Вскоре закрыли Еврейский антифашистский комитет, а потом и Еврейский театр, которым Михоэлс руководил до последних своих дней. Рассуждения о низкопоклонстве перед Западом, о сионизме, о национальной гордости звучали все слышнее — и в прессе, и в повседневном общении. Проносились вести уж совсем невероятные — арестовали Квитко. Квитко?! У Симонова весь день звучало в ушах его стихотворение о Сталине. Арестовали Переца Маркиша... Константин Михайлович каждый раз не хотел верить, бросался к телефону, но на ходу застывал с поднятой трубкой... С мрачным видом клал ее на рычажки.
Юзу, наоборот, иногда выходили послабления: разрешали на денек-два приезжать в Москву. Однажды, не успев предупредить ее заранее, он зашел за ней прямо в редакцию. Дело было в конце дня. Симонов к тому времени уехал, а она в его кабинете заканчивала разбор бумаг. Так что смогла принять мужа прямо-таки по-царски. Он посидел важно в редакторском кресле, потянулся, озорно подмигнув ей, к белому телефонному аппарату с гербом. На мгновение забыв, кто они и где находятся, они громко рассмеялись. Моментально приоткрылась дверь. Женщина, — как смутно припомнила Нина Павловна, — из отдела кадров, чинно извинившись, попросила разрешения зайти вместе с «товарищем из «Известий», который имеет задание описать в статье кабинет Константина Михайловича.
Вошли, осмотрели, кинули взгляд на присмиревших Юза и Нину Павловну, которая поспешила сказать, что они сейчас уходят. На следующий день ее вызвали в отдел кадров:
— Где работает ваш муж?
— Я же ясно написала, что в Рязанском управлении кинофикации...
— А почему вы не сказали, что он живет в Рязани?
— Но как можно жить в Москве, работая в Рязани?!
Нина Павловна уже научилась разговаривать с такими людьми. Если их и можно чем пронять, то отнюдь не кротостью.
Симонов очень гневался. Нине Павловне обозначил четко, что в его отсутствие — кабинет в ее распоряжении.
Он сам потом недоумевал, почему такой, в сущности, пустяковый эпизод вызвал у него столь бурную реакцию. Подумал, что, произойди это в другой психологической атмосфере, он повел бы себя сдержаннее. Спуску бы этой даме не дал, но эмоций было бы меньше.
Это был нервный срыв. В неумной выходке кадровички он увидел посягательство не только на Нину Павловну, но и на свой авторитет.
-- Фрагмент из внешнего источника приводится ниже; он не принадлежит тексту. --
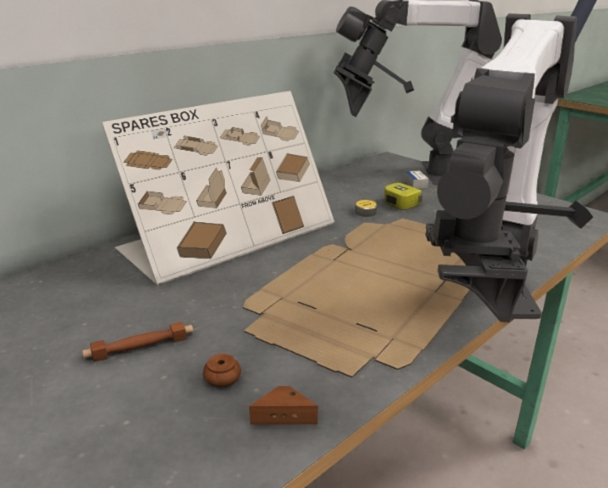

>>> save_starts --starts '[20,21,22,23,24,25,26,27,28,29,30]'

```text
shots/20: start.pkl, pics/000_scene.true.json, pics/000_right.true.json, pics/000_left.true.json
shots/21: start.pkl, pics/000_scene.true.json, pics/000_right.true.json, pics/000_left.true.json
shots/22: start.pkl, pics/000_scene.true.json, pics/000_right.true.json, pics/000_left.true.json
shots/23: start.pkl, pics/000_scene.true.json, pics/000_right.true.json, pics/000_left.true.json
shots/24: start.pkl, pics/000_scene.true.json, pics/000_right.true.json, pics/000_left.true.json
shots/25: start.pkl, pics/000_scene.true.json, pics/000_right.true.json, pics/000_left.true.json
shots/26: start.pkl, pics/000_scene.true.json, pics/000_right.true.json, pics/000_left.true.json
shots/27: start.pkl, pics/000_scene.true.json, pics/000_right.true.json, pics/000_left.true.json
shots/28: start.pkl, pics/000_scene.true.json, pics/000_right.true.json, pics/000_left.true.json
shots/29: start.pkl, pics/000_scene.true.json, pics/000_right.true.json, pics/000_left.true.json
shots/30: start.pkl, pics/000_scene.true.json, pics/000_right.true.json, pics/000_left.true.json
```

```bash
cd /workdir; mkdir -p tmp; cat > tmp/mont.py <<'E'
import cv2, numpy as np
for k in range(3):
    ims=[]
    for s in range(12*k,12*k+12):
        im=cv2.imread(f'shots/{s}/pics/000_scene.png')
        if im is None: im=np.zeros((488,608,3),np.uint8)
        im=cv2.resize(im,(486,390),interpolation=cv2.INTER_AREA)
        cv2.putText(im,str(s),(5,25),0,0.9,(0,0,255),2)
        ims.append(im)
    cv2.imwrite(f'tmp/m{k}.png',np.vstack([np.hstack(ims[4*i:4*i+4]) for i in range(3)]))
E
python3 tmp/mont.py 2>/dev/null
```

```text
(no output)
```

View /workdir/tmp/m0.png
Кое-кто решил, видно, что после той статьи все дозволено. Нет худа без добра. Теперь, кажется, он все расставил на свои места. Чтобы никому не было повадно.
В размышлениях на этот счет его застал звонок, который неожиданно и резко повернул его мысли в совершенно ином направлении. Звонил Поскребышев, помощник Сталина. Константину Михайловичу хорошо знакома была его манера сразу же переходить к сути дела:
__Товарищ Сталин поручил мне поинтересоваться, как идут дела с пьесой?
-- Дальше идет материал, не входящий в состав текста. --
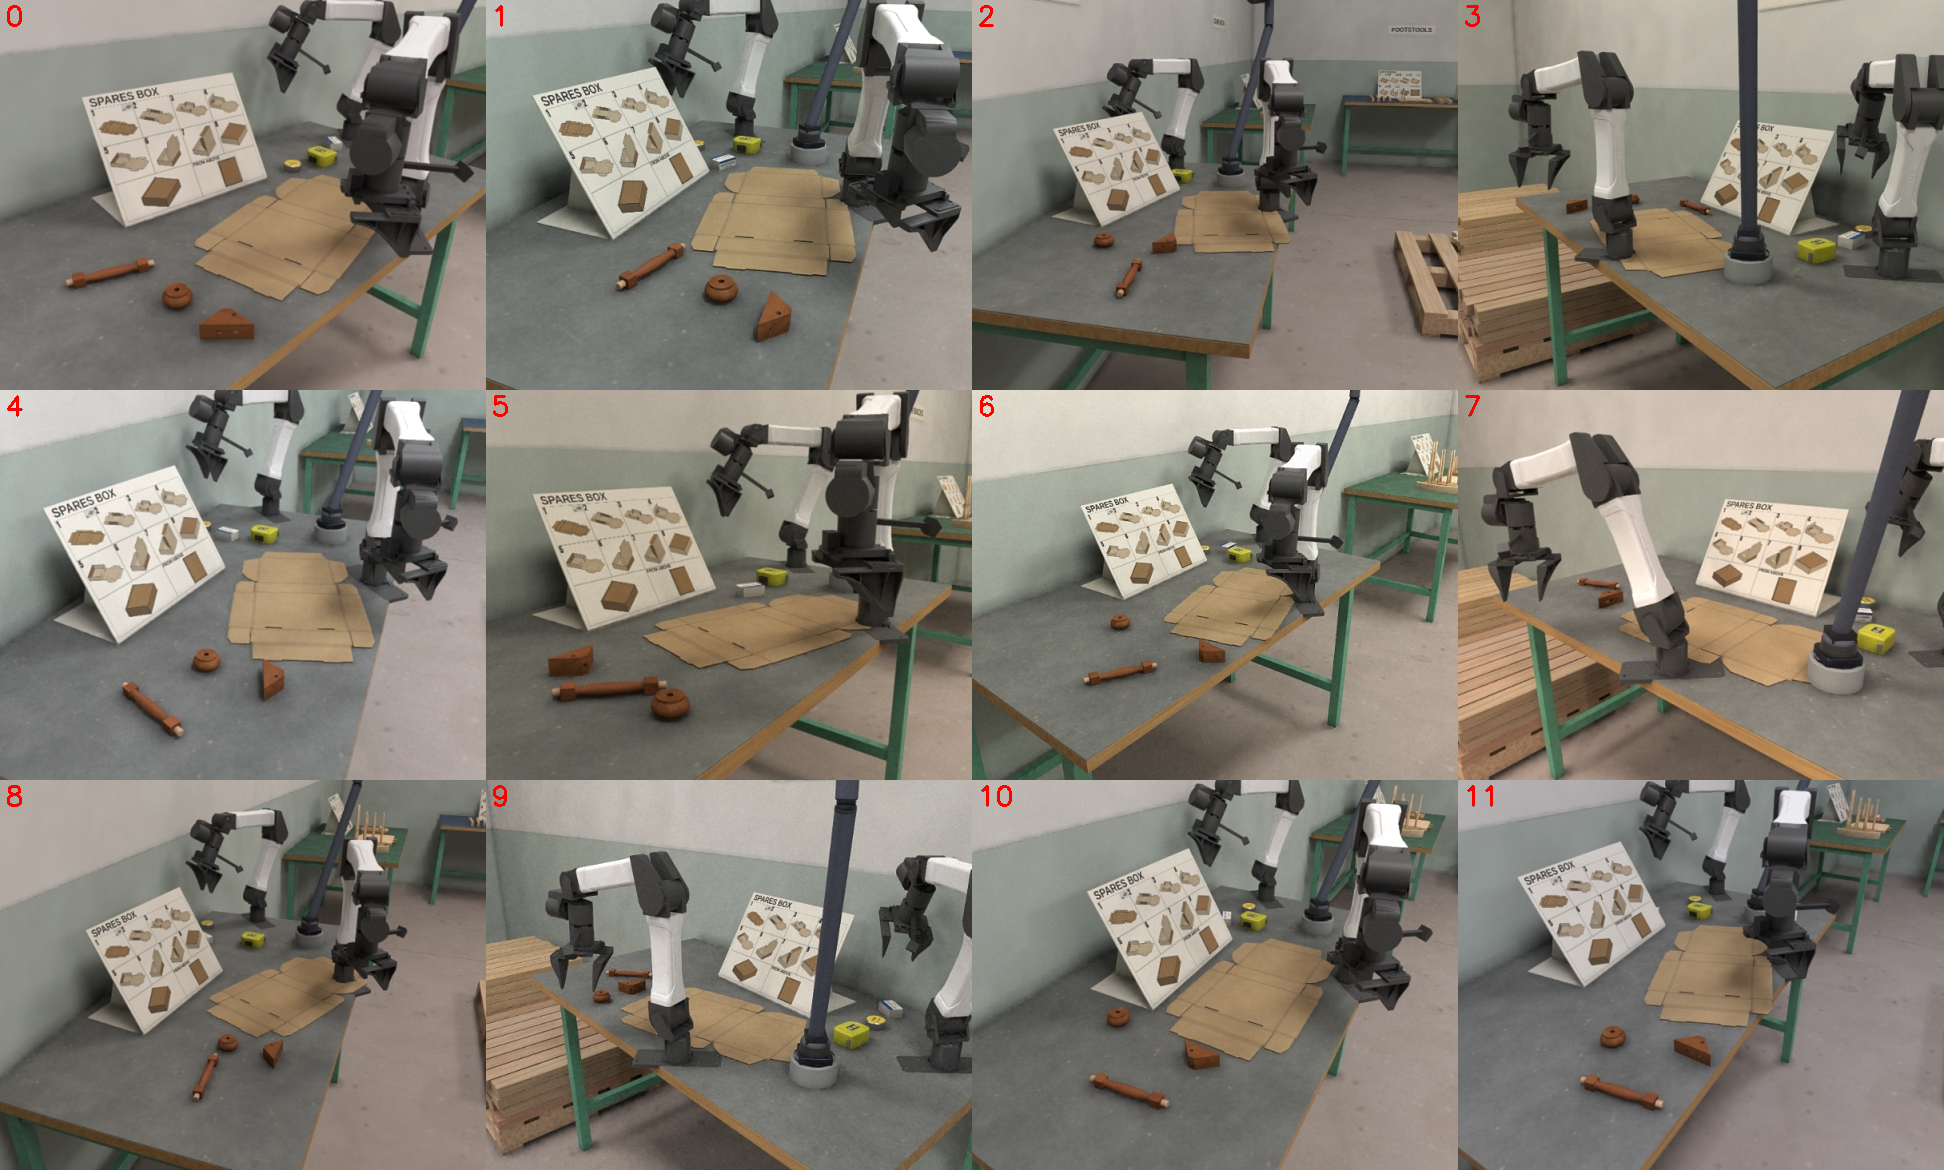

— С пьесой? — машинально повторил он. — С пьесой... Ах да, речь идет о той пьесе, о которой... Заканчиваю, — неожиданно для себя произнес он, словно школьник на уроке, которого застали за чтением какого-нибудь вальтерскоттовского романа.
— Ну вот и хорошо, — с облегчением прозвучало на том конце провода. — Так и передадим товарищу Сталину. Как закончите, посылайте сразу Александрову.
Выходило, Сталин всерьез воспринял ту его реплику? Майская встреча со Сталиным, первое очное знакомство с вождем до сих пор стояло в его памяти, как будто все произошло вчера. Между тем минул почти год. По возвращении из Кремля он сразу же записал слово в слово все, что там было сказано, и свои наблюдения: внешний вид Сталина, его манеру прохаживаться с трубкой в руке вдоль обтянутого зеленым сукном длинного стола, за которым сидели в тот день Фадеев, он и Горбатов, тогда секретарь парткома союза, а также Молотов, Жданов, Ворошилов и Микоян; цвет мебели, форму деревянной обшивки стен и белых гардин на окнах. Он сознательно нарушил неписаное правило, о котором его предупредил Фадеев: когда у Сталина, никаких заметок, ни в кабинете, ни потом.
Долго размышлял, где ему держать эти тайные записи.
В двух местах сделал пометки: не могу сейчас изложить содержание вопроса.
Звонок Поскребышева возвратил его к одному из этих мест. Сталин уже дал понять, что пора заканчивать беседу («До этого момента наша встреча со Сталиным длилась так недолго, что мне вдруг стало страшно: вот сейчас все это кончится, оборвется, да, собственно говоря, уже и кончилось»), как вдруг попросил Молотова прочитать один документ. Несколько сцепленных скрепкой листочков.